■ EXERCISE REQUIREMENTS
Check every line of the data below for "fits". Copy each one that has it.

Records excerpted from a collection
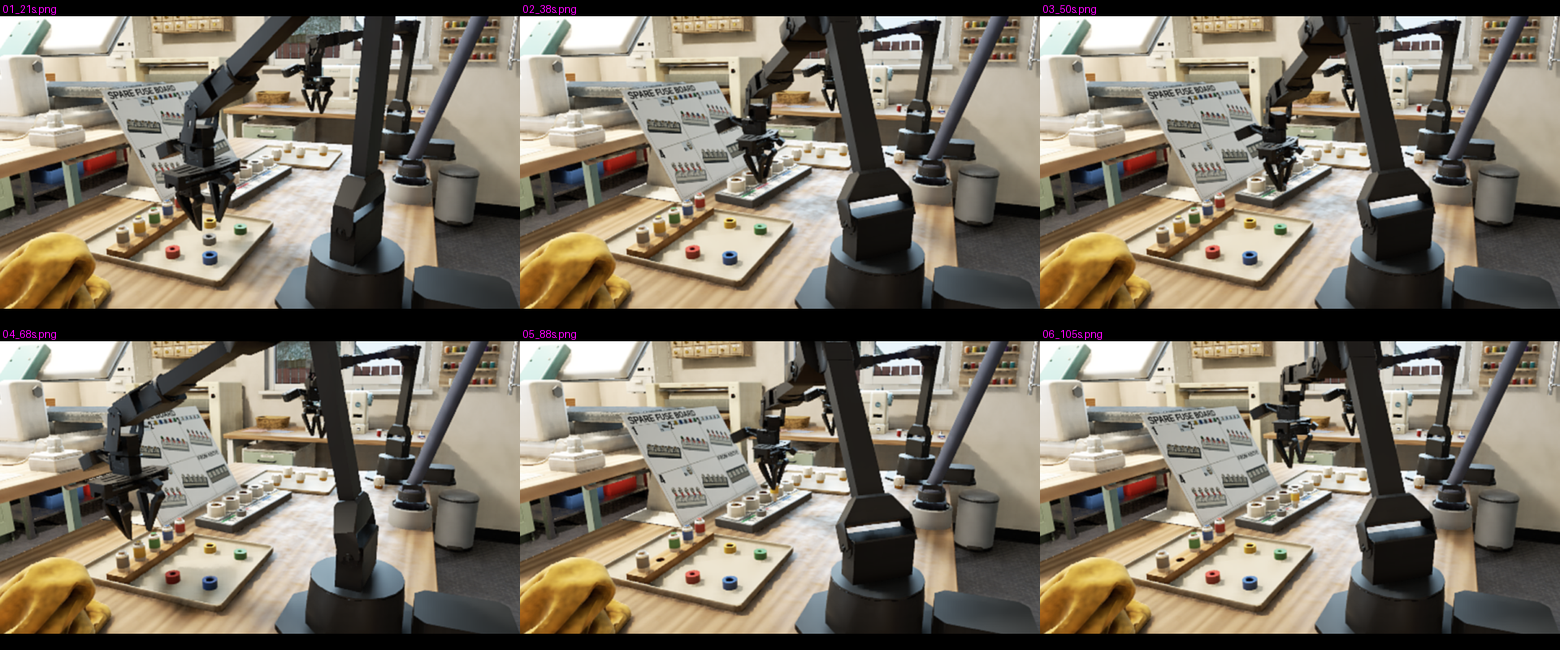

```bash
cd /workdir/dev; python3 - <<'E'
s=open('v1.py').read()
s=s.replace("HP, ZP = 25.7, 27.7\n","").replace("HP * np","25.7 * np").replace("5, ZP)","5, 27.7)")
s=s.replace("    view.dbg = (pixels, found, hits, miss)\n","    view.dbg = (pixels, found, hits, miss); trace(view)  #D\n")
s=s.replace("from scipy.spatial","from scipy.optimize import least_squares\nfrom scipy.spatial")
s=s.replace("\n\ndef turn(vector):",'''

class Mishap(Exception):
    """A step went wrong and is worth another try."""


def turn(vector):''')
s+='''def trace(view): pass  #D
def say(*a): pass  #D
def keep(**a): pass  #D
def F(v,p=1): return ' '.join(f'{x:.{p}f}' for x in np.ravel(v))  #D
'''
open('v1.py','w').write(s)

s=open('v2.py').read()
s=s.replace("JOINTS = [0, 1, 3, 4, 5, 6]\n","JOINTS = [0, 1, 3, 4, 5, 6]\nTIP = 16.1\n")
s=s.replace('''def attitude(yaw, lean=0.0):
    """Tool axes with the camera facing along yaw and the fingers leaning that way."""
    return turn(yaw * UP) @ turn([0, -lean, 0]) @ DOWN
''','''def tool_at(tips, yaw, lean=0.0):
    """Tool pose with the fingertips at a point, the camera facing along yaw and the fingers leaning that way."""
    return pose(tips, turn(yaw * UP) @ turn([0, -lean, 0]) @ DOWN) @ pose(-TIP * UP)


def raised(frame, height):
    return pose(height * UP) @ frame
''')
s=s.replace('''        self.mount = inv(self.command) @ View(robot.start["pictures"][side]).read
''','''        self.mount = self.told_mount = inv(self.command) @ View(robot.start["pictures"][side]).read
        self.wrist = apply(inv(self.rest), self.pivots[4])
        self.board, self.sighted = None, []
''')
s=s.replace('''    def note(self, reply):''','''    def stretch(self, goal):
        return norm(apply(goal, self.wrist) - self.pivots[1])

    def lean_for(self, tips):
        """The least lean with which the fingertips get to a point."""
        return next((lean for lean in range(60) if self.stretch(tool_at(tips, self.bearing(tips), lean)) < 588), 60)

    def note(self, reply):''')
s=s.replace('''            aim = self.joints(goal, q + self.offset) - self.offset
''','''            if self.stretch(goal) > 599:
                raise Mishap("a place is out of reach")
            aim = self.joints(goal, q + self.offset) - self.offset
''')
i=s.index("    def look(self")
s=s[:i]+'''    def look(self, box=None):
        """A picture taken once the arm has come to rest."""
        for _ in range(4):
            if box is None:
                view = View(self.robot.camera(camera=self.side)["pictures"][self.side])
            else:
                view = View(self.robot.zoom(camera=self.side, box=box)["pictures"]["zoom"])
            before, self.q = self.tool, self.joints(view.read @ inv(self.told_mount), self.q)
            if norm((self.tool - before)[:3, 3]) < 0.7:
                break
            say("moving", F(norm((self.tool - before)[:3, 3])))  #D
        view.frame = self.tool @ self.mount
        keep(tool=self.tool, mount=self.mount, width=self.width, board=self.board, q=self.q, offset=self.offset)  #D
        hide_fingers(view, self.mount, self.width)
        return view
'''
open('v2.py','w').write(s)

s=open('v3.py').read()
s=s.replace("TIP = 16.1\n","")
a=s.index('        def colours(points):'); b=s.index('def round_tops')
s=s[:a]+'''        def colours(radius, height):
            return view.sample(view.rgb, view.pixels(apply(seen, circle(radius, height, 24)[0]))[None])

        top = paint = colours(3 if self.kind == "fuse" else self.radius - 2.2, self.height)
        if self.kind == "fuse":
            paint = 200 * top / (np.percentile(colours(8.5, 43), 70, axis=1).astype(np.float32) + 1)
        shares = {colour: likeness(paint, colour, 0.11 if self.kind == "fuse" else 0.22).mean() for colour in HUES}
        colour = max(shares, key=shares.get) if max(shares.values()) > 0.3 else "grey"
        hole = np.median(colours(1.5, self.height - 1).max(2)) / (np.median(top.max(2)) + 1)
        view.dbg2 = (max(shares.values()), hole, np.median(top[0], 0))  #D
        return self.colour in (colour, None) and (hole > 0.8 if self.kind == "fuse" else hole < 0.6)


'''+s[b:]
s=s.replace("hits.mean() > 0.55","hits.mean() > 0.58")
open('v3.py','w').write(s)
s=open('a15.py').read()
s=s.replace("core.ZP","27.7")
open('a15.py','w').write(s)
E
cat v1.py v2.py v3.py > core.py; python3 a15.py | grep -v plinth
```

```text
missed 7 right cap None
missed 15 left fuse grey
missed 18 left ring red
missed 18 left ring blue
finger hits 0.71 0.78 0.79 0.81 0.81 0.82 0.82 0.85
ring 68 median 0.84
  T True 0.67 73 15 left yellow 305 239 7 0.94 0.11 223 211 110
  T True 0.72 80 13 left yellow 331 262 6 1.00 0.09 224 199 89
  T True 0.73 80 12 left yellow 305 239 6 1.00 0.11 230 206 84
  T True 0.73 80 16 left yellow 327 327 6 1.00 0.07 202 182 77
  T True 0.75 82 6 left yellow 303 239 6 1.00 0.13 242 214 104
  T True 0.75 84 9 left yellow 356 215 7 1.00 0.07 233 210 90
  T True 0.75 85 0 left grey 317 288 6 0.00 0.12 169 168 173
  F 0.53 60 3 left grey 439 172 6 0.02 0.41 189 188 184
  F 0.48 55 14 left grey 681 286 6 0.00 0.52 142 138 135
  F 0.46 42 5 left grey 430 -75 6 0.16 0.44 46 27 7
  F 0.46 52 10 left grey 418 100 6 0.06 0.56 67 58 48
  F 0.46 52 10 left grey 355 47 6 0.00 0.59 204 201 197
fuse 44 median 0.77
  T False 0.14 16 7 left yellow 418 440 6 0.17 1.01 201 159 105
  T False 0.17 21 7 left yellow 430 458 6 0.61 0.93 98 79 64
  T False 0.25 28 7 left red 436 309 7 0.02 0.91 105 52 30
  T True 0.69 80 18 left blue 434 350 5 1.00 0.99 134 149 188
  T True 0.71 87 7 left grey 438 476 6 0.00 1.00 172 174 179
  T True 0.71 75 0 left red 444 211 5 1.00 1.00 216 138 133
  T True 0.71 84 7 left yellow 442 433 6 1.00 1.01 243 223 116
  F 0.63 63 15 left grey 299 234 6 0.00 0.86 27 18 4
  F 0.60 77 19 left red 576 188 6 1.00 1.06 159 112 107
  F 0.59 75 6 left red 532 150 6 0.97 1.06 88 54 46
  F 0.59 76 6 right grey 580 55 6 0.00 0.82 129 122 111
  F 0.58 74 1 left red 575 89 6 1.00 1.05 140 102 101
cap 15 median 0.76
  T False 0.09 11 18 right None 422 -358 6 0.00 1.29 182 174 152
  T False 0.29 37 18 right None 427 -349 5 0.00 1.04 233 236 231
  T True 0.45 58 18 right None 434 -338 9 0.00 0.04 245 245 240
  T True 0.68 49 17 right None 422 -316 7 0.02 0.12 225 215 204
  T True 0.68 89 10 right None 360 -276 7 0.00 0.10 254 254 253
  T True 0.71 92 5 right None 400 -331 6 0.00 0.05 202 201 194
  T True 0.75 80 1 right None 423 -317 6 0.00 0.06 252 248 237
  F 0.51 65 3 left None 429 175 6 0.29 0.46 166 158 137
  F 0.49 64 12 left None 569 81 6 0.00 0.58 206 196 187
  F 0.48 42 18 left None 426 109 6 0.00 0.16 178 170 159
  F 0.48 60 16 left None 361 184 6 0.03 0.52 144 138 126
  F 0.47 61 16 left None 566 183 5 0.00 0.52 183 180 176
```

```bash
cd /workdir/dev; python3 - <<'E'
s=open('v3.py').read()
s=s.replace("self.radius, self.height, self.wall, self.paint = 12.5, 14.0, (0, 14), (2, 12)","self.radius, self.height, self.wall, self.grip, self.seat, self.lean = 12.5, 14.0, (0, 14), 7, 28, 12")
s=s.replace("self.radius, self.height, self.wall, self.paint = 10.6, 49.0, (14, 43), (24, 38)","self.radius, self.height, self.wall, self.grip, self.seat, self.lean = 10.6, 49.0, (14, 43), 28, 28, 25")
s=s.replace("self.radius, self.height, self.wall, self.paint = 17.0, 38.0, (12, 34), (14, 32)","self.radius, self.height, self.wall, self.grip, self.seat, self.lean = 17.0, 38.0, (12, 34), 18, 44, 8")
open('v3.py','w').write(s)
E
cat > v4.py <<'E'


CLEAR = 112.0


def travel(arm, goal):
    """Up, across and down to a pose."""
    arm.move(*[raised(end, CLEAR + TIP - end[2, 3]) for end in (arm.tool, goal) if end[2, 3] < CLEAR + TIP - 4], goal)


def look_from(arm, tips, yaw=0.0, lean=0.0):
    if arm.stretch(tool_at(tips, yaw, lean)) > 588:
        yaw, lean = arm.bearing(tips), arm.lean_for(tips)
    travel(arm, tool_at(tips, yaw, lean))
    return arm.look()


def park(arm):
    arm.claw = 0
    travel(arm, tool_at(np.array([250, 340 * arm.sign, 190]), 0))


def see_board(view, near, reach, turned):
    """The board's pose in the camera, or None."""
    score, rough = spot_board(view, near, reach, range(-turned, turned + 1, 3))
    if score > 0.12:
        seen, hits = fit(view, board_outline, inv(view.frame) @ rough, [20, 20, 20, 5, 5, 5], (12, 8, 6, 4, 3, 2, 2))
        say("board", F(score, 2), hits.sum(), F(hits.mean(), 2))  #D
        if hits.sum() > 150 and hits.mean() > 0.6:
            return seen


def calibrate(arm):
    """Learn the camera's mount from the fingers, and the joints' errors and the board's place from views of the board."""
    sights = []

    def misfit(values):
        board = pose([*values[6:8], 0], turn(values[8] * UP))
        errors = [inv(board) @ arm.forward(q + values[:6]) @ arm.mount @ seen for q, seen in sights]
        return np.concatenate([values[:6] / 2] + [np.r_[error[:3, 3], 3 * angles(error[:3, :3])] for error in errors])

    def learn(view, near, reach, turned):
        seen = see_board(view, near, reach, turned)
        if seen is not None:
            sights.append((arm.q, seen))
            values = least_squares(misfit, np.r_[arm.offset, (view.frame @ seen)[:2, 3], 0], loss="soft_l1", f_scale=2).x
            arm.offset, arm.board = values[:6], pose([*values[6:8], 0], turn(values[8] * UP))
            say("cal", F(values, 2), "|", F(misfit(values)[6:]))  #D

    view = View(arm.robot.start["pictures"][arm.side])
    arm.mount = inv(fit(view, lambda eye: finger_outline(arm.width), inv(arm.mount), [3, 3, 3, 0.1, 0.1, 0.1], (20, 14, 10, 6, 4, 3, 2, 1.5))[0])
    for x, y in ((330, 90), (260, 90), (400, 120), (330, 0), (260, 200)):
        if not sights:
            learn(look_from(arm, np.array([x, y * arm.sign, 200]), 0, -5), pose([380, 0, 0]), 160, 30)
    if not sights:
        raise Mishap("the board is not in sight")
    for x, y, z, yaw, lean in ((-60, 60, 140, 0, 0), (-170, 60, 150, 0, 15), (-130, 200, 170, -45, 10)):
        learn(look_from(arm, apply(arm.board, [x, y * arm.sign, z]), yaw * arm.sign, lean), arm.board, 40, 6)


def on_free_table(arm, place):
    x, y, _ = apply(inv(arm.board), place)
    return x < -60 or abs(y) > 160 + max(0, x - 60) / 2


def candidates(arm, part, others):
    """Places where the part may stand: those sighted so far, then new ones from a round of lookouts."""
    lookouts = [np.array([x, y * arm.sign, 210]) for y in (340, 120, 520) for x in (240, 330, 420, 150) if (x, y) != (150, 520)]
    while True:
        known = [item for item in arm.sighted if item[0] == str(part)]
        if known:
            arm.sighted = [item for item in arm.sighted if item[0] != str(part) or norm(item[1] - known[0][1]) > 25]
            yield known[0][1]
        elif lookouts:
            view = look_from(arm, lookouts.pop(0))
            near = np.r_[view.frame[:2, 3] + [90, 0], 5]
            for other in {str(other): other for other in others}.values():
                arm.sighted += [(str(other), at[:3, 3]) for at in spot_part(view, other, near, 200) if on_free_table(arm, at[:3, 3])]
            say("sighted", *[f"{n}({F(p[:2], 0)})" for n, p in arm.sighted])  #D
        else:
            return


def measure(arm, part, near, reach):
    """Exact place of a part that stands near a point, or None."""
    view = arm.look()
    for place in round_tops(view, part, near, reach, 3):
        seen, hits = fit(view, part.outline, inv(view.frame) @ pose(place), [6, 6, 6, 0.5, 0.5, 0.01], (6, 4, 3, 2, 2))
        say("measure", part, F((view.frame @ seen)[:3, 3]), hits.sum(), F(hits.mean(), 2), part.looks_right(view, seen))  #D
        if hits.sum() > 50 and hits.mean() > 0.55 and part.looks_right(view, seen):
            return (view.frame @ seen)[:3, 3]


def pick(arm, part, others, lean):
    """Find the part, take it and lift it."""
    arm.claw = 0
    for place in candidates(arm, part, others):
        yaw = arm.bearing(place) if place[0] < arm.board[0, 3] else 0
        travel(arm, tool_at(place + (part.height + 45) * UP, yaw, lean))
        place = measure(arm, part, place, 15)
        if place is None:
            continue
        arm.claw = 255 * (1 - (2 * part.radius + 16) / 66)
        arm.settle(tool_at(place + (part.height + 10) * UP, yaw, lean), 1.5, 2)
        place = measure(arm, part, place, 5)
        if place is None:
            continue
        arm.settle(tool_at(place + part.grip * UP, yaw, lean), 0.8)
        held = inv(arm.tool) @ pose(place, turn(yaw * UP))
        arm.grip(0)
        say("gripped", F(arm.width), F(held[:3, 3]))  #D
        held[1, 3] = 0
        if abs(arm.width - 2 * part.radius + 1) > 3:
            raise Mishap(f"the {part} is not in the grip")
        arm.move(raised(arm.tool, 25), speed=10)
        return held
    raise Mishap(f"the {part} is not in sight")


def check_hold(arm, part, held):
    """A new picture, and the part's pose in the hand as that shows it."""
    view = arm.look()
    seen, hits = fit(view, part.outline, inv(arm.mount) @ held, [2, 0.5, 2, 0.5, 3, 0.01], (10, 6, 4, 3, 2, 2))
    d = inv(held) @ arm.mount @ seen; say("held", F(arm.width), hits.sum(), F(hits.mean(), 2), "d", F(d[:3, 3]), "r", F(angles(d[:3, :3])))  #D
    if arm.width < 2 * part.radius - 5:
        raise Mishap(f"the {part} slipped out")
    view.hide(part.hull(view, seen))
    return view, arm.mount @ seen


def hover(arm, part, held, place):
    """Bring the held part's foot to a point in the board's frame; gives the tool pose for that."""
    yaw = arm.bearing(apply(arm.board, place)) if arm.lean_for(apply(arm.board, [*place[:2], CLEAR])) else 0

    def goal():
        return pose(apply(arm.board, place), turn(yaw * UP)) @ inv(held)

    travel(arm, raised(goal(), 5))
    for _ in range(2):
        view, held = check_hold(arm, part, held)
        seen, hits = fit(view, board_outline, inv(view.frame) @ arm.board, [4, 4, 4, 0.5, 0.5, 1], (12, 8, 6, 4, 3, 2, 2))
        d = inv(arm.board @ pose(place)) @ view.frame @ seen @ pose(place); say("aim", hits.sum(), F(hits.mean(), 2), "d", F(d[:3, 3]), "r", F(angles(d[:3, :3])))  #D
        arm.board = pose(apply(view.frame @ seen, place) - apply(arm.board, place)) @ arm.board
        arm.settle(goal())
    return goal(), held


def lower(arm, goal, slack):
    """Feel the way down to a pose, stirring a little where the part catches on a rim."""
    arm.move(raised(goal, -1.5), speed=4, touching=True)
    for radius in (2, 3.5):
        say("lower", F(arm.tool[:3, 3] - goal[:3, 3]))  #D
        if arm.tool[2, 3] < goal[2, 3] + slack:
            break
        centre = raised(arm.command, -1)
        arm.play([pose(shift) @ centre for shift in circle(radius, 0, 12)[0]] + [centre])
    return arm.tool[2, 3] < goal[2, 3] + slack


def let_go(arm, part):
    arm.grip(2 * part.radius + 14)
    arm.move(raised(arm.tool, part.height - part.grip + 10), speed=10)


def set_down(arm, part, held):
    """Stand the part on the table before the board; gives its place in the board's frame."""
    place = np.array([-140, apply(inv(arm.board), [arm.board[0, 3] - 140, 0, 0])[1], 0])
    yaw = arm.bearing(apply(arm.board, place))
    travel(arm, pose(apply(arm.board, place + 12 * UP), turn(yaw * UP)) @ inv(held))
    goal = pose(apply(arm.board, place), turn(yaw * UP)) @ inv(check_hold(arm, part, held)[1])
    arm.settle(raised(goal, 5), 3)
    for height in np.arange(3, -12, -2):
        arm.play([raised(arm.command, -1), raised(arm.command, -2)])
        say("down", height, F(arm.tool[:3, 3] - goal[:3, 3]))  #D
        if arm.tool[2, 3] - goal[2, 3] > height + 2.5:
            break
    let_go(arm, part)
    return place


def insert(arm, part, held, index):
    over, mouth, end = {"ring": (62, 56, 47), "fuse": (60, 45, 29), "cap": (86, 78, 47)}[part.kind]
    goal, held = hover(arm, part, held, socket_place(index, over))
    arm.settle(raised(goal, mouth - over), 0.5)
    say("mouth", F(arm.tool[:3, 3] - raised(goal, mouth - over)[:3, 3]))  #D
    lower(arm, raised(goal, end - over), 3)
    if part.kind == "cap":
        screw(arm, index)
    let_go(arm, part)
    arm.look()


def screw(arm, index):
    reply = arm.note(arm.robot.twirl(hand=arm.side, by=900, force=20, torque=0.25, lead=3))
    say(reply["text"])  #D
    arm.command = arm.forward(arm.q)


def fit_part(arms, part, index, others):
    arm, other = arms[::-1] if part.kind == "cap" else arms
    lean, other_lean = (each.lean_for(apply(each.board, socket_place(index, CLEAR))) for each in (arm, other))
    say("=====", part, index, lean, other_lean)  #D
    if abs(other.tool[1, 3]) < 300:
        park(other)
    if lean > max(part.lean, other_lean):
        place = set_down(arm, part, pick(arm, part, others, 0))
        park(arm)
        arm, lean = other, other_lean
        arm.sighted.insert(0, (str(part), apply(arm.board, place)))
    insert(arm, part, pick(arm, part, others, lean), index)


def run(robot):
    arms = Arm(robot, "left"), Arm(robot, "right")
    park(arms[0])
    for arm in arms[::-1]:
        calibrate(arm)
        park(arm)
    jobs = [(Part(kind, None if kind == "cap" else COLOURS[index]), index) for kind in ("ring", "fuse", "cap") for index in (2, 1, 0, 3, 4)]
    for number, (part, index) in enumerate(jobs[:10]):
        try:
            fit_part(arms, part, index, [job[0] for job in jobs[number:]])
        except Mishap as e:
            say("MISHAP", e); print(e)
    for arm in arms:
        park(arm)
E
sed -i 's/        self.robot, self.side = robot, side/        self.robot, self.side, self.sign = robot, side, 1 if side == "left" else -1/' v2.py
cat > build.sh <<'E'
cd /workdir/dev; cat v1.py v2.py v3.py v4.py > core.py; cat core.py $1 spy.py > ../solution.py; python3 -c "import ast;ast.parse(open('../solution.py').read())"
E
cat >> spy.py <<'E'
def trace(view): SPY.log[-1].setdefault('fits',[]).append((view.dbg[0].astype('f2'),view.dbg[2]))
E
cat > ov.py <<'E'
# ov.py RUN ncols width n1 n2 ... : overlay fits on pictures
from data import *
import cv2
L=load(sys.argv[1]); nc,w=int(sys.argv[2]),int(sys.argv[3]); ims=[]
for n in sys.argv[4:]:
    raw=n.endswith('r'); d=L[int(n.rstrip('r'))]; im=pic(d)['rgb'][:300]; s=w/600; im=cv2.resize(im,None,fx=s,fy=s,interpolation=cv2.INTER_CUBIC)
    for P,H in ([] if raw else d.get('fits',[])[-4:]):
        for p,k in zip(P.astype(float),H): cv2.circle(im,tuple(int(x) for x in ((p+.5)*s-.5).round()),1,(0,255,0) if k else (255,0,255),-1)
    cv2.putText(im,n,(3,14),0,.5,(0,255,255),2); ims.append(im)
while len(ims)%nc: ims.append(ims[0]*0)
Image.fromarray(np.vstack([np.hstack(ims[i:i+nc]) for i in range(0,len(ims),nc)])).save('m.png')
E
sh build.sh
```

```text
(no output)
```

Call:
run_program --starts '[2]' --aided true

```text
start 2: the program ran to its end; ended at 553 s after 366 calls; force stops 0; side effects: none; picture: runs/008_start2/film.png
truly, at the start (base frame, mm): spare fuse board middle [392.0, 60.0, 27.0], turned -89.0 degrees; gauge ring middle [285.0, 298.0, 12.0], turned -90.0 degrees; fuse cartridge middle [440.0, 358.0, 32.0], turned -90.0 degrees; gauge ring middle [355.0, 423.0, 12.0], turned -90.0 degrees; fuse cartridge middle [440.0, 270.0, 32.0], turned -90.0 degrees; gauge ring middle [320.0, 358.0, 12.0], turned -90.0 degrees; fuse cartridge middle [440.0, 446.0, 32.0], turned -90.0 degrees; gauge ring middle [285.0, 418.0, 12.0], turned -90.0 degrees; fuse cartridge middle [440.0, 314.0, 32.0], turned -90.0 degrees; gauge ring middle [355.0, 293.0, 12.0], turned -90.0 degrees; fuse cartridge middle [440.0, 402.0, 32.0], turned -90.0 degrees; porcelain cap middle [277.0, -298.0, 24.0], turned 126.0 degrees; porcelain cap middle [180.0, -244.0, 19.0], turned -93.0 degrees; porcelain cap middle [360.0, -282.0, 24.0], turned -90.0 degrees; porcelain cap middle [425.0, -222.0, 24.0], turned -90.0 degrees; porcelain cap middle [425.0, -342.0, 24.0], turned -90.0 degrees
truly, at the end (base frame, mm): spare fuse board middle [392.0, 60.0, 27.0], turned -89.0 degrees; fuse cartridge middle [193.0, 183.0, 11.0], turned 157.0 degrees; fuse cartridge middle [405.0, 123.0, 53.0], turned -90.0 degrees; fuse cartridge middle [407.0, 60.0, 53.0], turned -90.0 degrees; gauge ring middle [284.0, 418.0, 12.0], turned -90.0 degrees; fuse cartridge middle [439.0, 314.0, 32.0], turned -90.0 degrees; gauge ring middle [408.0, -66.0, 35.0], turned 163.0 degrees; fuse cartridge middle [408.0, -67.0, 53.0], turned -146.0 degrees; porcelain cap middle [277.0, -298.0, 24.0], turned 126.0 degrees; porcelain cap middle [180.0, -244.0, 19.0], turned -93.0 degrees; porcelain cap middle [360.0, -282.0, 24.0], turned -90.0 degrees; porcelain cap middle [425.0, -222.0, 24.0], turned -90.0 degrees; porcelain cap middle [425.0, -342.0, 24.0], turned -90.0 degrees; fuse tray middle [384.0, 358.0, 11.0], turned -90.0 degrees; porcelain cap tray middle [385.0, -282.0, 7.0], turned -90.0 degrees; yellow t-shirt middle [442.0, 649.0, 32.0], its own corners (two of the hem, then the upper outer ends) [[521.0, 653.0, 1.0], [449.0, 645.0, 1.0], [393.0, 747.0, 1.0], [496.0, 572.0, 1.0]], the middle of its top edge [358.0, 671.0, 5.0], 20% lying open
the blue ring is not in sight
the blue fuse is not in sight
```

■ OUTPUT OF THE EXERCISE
def trace(view): SPY.log[-1].setdefault('fits',[]).append((view.dbg[0].astype('f2'),view.dbg[2]))
# ov.py RUN ncols width n1 n2 ... : overlay fits on pictures
    for P,H in ([] if raw else d.get('fits',[])[-4:]):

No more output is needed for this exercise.